Might & Magic: Clash of Heroes (iPhone Game Review)

Might & Magic battleThe first thing you’ll see when starting Might & Magic: Clash of Heroes is a warning that quitting the game at the wrong time will corrupt all saved game data. That’s just not an acceptable flaw for an iPhone game to have, and it’s the first sign that this Nintendo DS port may not have been planned very carefully.

I bought Clash of Heroes because, after trying 10000000 and DungeonRaid, I was curious to see another cross between an RPG and a Match 3 puzzler. This game also rewards planning and puzzle solving, but it’s much more of a traditional turn-based RPG than those other two. Not only does it include normal JRPG elements (including exploration, a verbose but half-hearted story, and unnecessary mini-puzzles), but higher-level characters will crush weaker ones no matter how well or poorly each side plays the Match 3 game.

Judged by RPG terms, the battle system is very clever. Your hero leads units of three different colors that go in a grid formation. If you create three matching ones in a column, they will attack up that column, destroying opposing units and hopefully reaching the far end to damage their leader. If you match three in a row, they turn into a defensive wall to block attacks. Combos give you extra actions, and proper positioning can “fuse” and “link” attacks to make them stronger. There are also larger “Elite” and “Champion” units, which become especially powerful if normal units are lined up behind them.

A boss battle

A boss battle

It’s fun, especially since the campaign comes up with a lot of clever twists on the basic system. Some battles require you to attack targets in specific columns, maybe also in a certain order, or planning ahead as they move around. Bosses have unique patterns and attacks, and you can plan ahead by swapping around the units and magical artifact you’ll take into battle. Plus, as this is a Might & Magic game, you know that there will be several different factions, each with units that have their own special ability. If you take the time to get familiar with all of them, you’ll find a lot of depth behind the simple, logical battle system.
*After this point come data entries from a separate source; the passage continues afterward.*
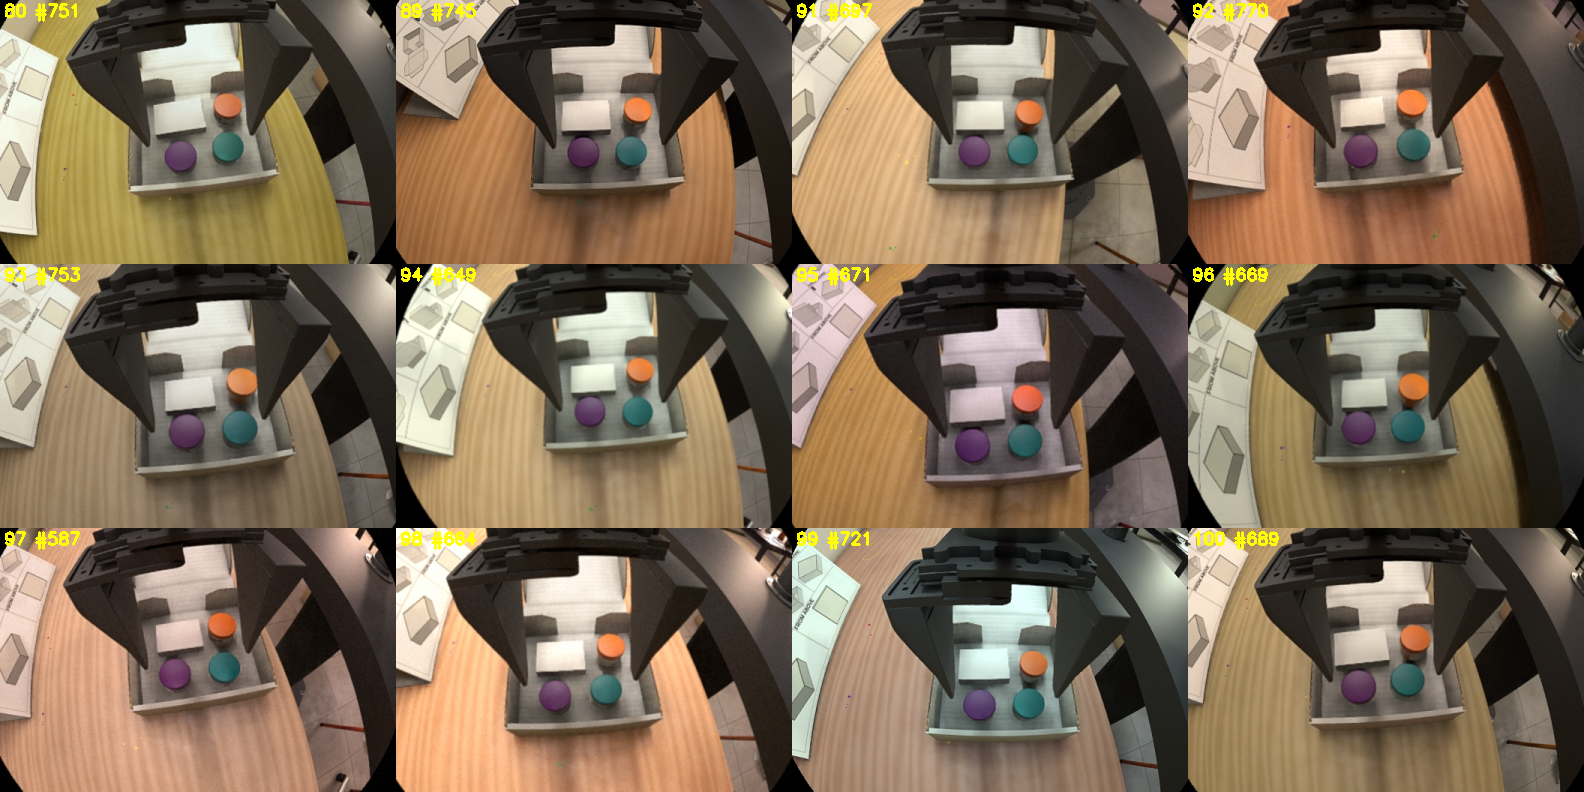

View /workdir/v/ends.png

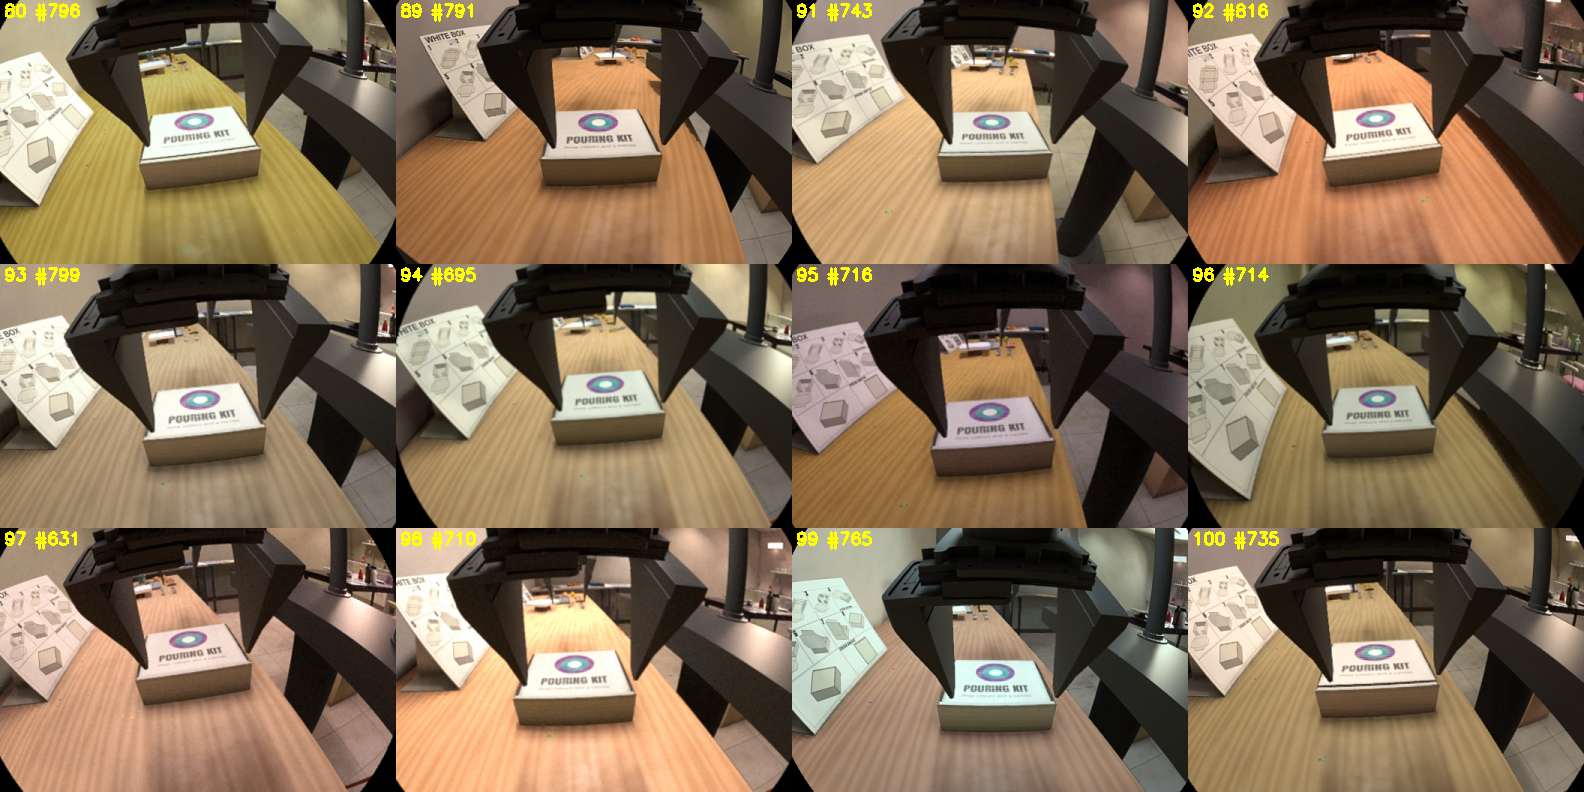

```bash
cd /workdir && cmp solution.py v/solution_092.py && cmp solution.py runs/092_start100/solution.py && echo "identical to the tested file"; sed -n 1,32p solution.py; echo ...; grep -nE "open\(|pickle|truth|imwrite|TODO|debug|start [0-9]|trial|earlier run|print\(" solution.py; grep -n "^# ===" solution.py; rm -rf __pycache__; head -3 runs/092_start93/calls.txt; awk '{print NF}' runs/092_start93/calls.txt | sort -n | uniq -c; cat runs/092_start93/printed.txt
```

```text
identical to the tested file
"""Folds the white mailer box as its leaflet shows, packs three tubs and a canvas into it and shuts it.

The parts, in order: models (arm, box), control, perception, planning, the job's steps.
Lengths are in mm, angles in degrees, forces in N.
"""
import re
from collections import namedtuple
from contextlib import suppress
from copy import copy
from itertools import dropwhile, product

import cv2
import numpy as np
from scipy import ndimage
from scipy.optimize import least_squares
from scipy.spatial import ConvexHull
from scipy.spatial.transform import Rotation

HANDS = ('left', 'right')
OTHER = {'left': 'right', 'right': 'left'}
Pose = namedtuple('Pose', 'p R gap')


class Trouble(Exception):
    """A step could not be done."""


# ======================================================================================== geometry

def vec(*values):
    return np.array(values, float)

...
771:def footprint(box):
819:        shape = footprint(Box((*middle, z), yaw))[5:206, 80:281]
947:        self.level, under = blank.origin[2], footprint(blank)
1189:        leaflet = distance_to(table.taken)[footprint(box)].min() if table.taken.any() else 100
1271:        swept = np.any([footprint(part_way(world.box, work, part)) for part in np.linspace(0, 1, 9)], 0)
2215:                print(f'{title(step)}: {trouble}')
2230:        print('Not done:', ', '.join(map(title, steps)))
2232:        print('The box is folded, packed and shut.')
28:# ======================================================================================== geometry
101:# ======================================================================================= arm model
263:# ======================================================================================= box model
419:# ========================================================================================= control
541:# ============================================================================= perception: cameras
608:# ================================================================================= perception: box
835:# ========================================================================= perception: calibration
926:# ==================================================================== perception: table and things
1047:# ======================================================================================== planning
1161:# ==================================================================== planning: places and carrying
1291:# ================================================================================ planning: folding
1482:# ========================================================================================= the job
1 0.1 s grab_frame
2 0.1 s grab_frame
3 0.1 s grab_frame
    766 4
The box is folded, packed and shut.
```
Will you take that time, though? Probably not. This game just doesn’t feel designed for an iPhone screen. Everything on the battlefield is very tiny, and it’s easy to make uncorrectable mistakes. (It’s sort of a mixed blessing that the opponent AI is so bad, because they messed up even more often than I did.) When not in a battle, I had more trouble tapping hotspots than I ever have in any game before. Perhaps this would be more playable on an iPad, but it was sold as one usable on iPhones, and that’s how I’m considering it.

Might & Magic dialogEven with a bigger screen, there would be other problems. The fights don’t become interesting until you gain a few levels and earn enough units to fill the battlefield. You need to wait for frequent load screens. Worst of all, the gameplay is slow, with the “minutes played” counter on the save screen feeling less like an interesting fact and more like a note about how much time you’ve wasted. Once your units are ready to attack, they take a certain number of rounds to charge up. This is important to the strategy, since you may use that time to set up combos, and your opponent may try to prepare with walls or by setting up a faster attack in the same column. However, it means that you may still have a few rounds left to play after the outcome of the battle becomes obvious. And the rounds play slowly. With the animations of each unit charging up or fighting and the slow-paced opponent moves, you’ll often need to tap your screen to keep it from falling asleep between the time you end one round and begin the next! That feels way too passive. By the higher levels (which you get to quickly, since the game is a series of campaigns), the no-risk battles against minions can easily take eight to ten minutes, and a battle featuring defense and healing abilities could feasibly take half an hour! They never feel meaty enough to justify that time.

The pick-up battles outside the campaign can be more fun, with evenly-matched high-level fighters and no distracting plot. It still suffers from a too-small screen that will guarantee mistakes, though, and you need to play through the campaign to unlock everything. After more than thirteen hours, I’m apparently halfway through, but I have no motivation to keep going. There are a lot of great ideas that make me want to like Clash of Heroes, but the flaws usually dominate.